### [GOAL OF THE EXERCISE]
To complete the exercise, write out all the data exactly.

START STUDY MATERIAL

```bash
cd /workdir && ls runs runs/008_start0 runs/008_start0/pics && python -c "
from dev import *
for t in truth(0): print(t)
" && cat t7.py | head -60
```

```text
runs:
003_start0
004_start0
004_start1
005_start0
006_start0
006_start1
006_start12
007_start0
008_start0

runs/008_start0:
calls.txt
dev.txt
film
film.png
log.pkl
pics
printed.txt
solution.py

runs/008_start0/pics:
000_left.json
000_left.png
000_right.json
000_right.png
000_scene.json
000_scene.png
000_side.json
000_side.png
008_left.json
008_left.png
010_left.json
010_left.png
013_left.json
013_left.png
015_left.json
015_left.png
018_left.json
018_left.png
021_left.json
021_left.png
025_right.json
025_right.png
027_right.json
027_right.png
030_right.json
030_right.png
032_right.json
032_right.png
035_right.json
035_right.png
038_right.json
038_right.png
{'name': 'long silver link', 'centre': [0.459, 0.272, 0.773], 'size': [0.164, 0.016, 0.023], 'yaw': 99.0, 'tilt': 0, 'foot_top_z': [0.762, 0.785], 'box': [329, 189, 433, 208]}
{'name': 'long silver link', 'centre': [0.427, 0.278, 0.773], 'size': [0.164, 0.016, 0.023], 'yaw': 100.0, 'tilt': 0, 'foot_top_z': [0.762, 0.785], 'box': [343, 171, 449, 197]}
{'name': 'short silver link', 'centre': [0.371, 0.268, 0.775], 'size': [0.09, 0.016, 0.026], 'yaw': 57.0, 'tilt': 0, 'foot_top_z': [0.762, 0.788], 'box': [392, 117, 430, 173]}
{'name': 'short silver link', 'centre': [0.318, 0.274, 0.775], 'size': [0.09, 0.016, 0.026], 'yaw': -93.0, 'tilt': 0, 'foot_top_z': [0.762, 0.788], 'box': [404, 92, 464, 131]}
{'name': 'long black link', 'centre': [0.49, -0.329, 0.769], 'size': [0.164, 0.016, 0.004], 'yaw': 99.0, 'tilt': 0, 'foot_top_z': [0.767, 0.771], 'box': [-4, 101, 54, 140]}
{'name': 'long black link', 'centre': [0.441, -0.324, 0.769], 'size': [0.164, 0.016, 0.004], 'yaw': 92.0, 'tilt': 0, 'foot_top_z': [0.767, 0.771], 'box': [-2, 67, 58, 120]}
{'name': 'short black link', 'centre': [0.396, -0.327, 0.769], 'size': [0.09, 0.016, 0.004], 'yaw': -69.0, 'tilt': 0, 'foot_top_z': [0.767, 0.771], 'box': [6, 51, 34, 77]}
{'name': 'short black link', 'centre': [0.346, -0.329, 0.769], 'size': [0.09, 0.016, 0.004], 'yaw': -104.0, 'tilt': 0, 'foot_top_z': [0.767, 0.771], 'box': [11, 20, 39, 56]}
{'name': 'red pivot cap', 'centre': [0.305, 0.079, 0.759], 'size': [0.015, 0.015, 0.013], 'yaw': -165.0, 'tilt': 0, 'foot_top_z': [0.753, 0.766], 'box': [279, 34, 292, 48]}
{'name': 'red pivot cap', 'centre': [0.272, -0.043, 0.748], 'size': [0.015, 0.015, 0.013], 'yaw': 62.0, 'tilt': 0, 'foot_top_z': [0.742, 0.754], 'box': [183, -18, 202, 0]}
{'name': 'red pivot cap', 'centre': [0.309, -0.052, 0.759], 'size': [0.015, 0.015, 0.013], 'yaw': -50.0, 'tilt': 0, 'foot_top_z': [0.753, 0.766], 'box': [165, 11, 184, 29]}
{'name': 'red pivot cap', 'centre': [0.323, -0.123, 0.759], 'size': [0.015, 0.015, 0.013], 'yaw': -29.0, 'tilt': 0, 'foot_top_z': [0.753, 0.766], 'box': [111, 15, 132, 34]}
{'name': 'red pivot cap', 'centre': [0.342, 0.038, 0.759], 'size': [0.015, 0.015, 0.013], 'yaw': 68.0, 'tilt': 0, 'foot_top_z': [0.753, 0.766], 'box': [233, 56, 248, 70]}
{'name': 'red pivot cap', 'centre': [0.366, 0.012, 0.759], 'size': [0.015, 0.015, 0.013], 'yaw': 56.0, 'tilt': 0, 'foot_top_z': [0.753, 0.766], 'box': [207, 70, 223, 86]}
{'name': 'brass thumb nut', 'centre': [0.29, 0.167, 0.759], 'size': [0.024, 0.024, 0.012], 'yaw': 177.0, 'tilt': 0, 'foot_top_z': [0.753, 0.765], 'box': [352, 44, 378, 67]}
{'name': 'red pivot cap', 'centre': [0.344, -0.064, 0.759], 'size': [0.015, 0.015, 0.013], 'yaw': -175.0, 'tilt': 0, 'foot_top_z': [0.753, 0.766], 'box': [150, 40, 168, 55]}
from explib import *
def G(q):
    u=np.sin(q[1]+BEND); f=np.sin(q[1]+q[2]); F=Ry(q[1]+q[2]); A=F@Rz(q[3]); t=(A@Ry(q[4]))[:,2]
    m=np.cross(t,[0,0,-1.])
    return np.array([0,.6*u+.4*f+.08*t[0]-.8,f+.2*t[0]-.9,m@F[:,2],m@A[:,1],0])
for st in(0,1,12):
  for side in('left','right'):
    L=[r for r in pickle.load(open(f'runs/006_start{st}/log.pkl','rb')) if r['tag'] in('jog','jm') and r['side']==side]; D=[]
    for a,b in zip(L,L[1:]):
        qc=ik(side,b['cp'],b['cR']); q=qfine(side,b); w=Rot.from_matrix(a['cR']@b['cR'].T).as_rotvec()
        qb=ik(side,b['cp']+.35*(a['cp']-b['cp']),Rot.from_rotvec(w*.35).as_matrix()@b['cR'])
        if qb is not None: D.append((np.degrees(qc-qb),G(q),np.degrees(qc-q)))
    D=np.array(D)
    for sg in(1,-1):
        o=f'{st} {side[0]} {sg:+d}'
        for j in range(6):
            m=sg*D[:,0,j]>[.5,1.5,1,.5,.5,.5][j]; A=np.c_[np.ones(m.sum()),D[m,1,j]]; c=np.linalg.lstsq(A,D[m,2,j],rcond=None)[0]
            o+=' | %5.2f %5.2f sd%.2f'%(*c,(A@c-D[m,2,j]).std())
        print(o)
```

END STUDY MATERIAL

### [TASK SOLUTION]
```bash
cd /workdir && ls runs runs/008_start0 runs/008_start0/pics && python -c "
from dev import *
for t in truth(0): print(t)
" && cat t7.py | head -60
```

```text
runs:
003_start0
004_start0
004_start1
005_start0
006_start0
006_start1
006_start12
007_start0
008_start0

runs/008_start0:
calls.txt
dev.txt
film
film.png
log.pkl
pics
printed.txt
solution.py

runs/008_start0/pics:
000_left.json
000_left.png
000_right.json
000_right.png
000_scene.json
000_scene.png
000_side.json
000_side.png
008_left.json
008_left.png
010_left.json
010_left.png
013_left.json
013_left.png
015_left.json
015_left.png
018_left.json
018_left.png
021_left.json
021_left.png
025_right.json
025_right.png
027_right.json
027_right.png
030_right.json
030_right.png
032_right.json
032_right.png
035_right.json
035_right.png
038_right.json
038_right.png
{'name': 'long silver link', 'centre': [0.459, 0.272, 0.773], 'size': [0.164, 0.016, 0.023], 'yaw': 99.0, 'tilt': 0, 'foot_top_z': [0.762, 0.785], 'box': [329, 189, 433, 208]}
{'name': 'long silver link', 'centre': [0.427, 0.278, 0.773], 'size': [0.164, 0.016, 0.023], 'yaw': 100.0, 'tilt': 0, 'foot_top_z': [0.762, 0.785], 'box': [343, 171, 449, 197]}
{'name': 'short silver link', 'centre': [0.371, 0.268, 0.775], 'size': [0.09, 0.016, 0.026], 'yaw': 57.0, 'tilt': 0, 'foot_top_z': [0.762, 0.788], 'box': [392, 117, 430, 173]}
{'name': 'short silver link', 'centre': [0.318, 0.274, 0.775], 'size': [0.09, 0.016, 0.026], 'yaw': -93.0, 'tilt': 0, 'foot_top_z': [0.762, 0.788], 'box': [404, 92, 464, 131]}
{'name': 'long black link', 'centre': [0.49, -0.329, 0.769], 'size': [0.164, 0.016, 0.004], 'yaw': 99.0, 'tilt': 0, 'foot_top_z': [0.767, 0.771], 'box': [-4, 101, 54, 140]}
{'name': 'long black link', 'centre': [0.441, -0.324, 0.769], 'size': [0.164, 0.016, 0.004], 'yaw': 92.0, 'tilt': 0, 'foot_top_z': [0.767, 0.771], 'box': [-2, 67, 58, 120]}
{'name': 'short black link', 'centre': [0.396, -0.327, 0.769], 'size': [0.09, 0.016, 0.004], 'yaw': -69.0, 'tilt': 0, 'foot_top_z': [0.767, 0.771], 'box': [6, 51, 34, 77]}
{'name': 'short black link', 'centre': [0.346, -0.329, 0.769], 'size': [0.09, 0.016, 0.004], 'yaw': -104.0, 'tilt': 0, 'foot_top_z': [0.767, 0.771], 'box': [11, 20, 39, 56]}
{'name': 'red pivot cap', 'centre': [0.305, 0.079, 0.759], 'size': [0.015, 0.015, 0.013], 'yaw': -165.0, 'tilt': 0, 'foot_top_z': [0.753, 0.766], 'box': [279, 34, 292, 48]}
{'name': 'red pivot cap', 'centre': [0.272, -0.043, 0.748], 'size': [0.015, 0.015, 0.013], 'yaw': 62.0, 'tilt': 0, 'foot_top_z': [0.742, 0.754], 'box': [183, -18, 202, 0]}
{'name': 'red pivot cap', 'centre': [0.309, -0.052, 0.759], 'size': [0.015, 0.015, 0.013], 'yaw': -50.0, 'tilt': 0, 'foot_top_z': [0.753, 0.766], 'box': [165, 11, 184, 29]}
{'name': 'red pivot cap', 'centre': [0.323, -0.123, 0.759], 'size': [0.015, 0.015, 0.013], 'yaw': -29.0, 'tilt': 0, 'foot_top_z': [0.753, 0.766], 'box': [111, 15, 132, 34]}
{'name': 'red pivot cap', 'centre': [0.342, 0.038, 0.759], 'size': [0.015, 0.015, 0.013], 'yaw': 68.0, 'tilt': 0, 'foot_top_z': [0.753, 0.766], 'box': [233, 56, 248, 70]}
{'name': 'red pivot cap', 'centre': [0.366, 0.012, 0.759], 'size': [0.015, 0.015, 0.013], 'yaw': 56.0, 'tilt': 0, 'foot_top_z': [0.753, 0.766], 'box': [207, 70, 223, 86]}
{'name': 'brass thumb nut', 'centre': [0.29, 0.167, 0.759], 'size': [0.024, 0.024, 0.012], 'yaw': 177.0, 'tilt': 0, 'foot_top_z': [0.753, 0.765], 'box': [352, 44, 378, 67]}
{'name': 'red pivot cap', 'centre': [0.344, -0.064, 0.759], 'size': [0.015, 0.015, 0.013], 'yaw': -175.0, 'tilt': 0, 'foot_top_z': [0.753, 0.766], 'box': [150, 40, 168, 55]}
from explib import *
def G(q):
    u=np.sin(q[1]+BEND); f=np.sin(q[1]+q[2]); F=Ry(q[1]+q[2]); A=F@Rz(q[3]); t=(A@Ry(q[4]))[:,2]
    m=np.cross(t,[0,0,-1.])
    return np.array([0,.6*u+.4*f+.08*t[0]-.8,f+.2*t[0]-.9,m@F[:,2],m@A[:,1],0])
for st in(0,1,12):
  for side in('left','right'):
    L=[r for r in pickle.load(open(f'runs/006_start{st}/log.pkl','rb')) if r['tag'] in('jog','jm') and r['side']==side]; D=[]
    for a,b in zip(L,L[1:]):
        qc=ik(side,b['cp'],b['cR']); q=qfine(side,b); w=Rot.from_matrix(a['cR']@b['cR'].T).as_rotvec()
        qb=ik(side,b['cp']+.35*(a['cp']-b['cp']),Rot.from_rotvec(w*.35).as_matrix()@b['cR'])
        if qb is not None: D.append((np.degrees(qc-qb),G(q),np.degrees(qc-q)))
    D=np.array(D)
    for sg in(1,-1):
        o=f'{st} {side[0]} {sg:+d}'
        for j in range(6):
            m=sg*D[:,0,j]>[.5,1.5,1,.5,.5,.5][j]; A=np.c_[np.ones(m.sum()),D[m,1,j]]; c=np.linalg.lstsq(A,D[m,2,j],rcond=None)[0]
            o+=' | %5.2f %5.2f sd%.2f'%(*c,(A@c-D[m,2,j]).std())
        print(o)
```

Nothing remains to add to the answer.